HC Deb 13 June 1917 vol 94 cc926-7

asked whether the widow of a captain in the Territorial Force, who has held the rank of lieutenant-colonel for two years and commanded his regiment in France with distinction, would, in the event of her husband dying from wounds or sickness caused by active service after his return home, receive the pension of the widow of a lieutenant-colonel or a captain?

The PARLIAMENTARY SECRETARY to the MINISTRY of PENSIONS (Colonel Sir A. Griffith-Boscawen)

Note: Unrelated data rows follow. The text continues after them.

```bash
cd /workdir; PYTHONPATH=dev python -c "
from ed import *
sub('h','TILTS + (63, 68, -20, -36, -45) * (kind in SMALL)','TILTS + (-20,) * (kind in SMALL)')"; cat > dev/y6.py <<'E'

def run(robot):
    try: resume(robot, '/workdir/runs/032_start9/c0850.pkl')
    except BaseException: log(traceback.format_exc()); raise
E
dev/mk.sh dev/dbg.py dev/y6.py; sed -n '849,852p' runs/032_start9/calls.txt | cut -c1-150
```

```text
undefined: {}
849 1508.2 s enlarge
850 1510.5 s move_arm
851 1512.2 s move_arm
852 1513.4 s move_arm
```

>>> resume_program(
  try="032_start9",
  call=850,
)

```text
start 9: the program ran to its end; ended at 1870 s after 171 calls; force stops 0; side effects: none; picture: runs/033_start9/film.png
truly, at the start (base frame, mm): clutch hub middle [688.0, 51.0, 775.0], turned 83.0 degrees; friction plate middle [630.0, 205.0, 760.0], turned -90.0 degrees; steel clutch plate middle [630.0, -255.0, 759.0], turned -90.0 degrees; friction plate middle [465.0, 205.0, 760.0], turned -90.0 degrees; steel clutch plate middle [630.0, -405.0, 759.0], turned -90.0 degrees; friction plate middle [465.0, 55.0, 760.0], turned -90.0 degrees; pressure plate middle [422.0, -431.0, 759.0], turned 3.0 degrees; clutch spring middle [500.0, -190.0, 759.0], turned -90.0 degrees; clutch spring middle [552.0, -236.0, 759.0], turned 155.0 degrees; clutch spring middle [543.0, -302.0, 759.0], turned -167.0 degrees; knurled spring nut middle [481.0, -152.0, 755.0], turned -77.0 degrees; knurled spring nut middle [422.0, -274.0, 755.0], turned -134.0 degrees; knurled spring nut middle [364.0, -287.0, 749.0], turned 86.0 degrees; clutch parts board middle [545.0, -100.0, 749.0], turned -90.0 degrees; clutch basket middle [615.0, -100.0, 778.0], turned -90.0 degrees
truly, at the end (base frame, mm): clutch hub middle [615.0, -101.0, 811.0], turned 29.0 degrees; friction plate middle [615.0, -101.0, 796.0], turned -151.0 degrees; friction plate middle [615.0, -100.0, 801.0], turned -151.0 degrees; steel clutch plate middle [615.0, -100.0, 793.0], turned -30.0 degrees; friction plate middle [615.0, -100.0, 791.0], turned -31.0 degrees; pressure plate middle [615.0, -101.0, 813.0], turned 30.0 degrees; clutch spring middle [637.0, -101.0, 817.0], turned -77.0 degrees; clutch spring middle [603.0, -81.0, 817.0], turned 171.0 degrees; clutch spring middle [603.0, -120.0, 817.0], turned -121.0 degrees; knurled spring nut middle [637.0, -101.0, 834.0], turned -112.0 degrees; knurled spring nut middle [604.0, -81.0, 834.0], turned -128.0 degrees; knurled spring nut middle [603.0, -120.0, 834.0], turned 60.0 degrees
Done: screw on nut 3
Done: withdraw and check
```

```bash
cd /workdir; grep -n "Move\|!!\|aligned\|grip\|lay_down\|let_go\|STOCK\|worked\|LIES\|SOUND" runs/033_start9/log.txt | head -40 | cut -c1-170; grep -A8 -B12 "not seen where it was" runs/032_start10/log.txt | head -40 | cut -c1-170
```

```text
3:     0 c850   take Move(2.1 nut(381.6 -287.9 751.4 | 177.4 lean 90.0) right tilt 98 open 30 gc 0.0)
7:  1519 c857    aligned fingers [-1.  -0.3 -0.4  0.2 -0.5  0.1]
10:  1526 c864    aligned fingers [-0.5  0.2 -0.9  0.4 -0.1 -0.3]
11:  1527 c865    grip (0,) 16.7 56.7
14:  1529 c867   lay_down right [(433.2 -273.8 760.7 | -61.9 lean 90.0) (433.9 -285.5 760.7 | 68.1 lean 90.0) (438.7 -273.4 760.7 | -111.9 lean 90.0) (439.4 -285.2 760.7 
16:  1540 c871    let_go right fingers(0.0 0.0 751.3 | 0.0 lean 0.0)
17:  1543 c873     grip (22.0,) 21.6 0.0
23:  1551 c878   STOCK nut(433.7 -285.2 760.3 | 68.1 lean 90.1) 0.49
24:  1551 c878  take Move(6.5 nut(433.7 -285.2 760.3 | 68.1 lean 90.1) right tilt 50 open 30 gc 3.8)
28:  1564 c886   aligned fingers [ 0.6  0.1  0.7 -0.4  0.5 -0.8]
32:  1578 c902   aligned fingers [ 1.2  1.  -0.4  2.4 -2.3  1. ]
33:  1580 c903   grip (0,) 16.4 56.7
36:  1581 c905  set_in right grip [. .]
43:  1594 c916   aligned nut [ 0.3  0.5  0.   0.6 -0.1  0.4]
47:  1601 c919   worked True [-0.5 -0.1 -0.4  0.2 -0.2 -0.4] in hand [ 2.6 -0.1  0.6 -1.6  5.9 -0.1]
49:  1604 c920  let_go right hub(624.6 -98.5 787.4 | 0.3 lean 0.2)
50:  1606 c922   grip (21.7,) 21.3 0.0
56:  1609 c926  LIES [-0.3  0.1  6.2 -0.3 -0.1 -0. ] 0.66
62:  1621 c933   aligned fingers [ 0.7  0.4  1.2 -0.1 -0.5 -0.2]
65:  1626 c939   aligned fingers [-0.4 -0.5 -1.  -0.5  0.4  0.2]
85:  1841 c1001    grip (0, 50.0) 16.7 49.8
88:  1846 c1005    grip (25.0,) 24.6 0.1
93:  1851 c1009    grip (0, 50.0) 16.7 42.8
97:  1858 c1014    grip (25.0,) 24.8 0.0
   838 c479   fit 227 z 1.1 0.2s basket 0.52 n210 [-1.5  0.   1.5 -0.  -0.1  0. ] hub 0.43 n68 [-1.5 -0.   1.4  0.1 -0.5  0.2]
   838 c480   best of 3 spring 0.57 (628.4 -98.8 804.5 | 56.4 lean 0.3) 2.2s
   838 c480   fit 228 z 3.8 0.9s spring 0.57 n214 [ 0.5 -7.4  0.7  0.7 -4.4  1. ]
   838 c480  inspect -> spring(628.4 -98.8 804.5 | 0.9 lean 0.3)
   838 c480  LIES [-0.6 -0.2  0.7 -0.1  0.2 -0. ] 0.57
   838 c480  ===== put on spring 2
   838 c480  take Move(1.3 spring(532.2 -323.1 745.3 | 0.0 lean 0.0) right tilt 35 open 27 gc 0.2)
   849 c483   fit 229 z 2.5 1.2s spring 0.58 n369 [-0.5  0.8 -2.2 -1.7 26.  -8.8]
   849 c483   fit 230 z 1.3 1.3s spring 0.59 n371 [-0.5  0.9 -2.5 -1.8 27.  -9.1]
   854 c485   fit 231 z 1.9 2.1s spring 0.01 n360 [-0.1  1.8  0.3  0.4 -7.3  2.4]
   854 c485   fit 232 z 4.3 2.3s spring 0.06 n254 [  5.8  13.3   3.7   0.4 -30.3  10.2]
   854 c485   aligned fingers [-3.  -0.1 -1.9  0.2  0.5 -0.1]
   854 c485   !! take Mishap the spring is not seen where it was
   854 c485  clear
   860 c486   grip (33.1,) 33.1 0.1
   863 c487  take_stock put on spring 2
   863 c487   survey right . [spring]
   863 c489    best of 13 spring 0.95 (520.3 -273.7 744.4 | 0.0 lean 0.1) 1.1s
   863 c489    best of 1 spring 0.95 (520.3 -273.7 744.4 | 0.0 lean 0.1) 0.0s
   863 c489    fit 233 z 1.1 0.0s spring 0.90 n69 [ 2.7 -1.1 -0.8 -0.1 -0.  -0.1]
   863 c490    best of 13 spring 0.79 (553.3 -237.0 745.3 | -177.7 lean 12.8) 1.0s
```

If an officer is wounded whilst holding temporary rank and dies as the direct result of the wound, his widow is eligible for the pension appropriate to her husband's acting rank. If, however, he relinquished temporary rank before being wounded, or dies from sickness attributable to military service, the rate of pension, under the present regulations, is governed by the substantive rank. My right hon. Friend is considering in connection with the new officers' warrant the case of the officer dying from sickness.

91. Mr. BYRNE

asked the Pensions 'Minister whether he is aware that Private J. H. W. Peters, No. T4/107,838, of the Army Service Corps, was in excellent health and earning as a carpenter 50s. a week when he enlisted in November, 1915; that he has since had only a furlough of three days at home up to last winter when, owing to prolonged nerve-strain, he was invalided to the Warrington Mental War Hospital, and thence after a short interval discharged to Long Grove County Asylum; that he has now received a pension of 14s. a week, of which 7s. goes to the asylum and 7s. to the support of his wife and children; and will he say whether such a case comes under the category of total disability entitling the ex-soldier to a pension of 27s., with sufficient allowances to his dependants to maintain them in comfort?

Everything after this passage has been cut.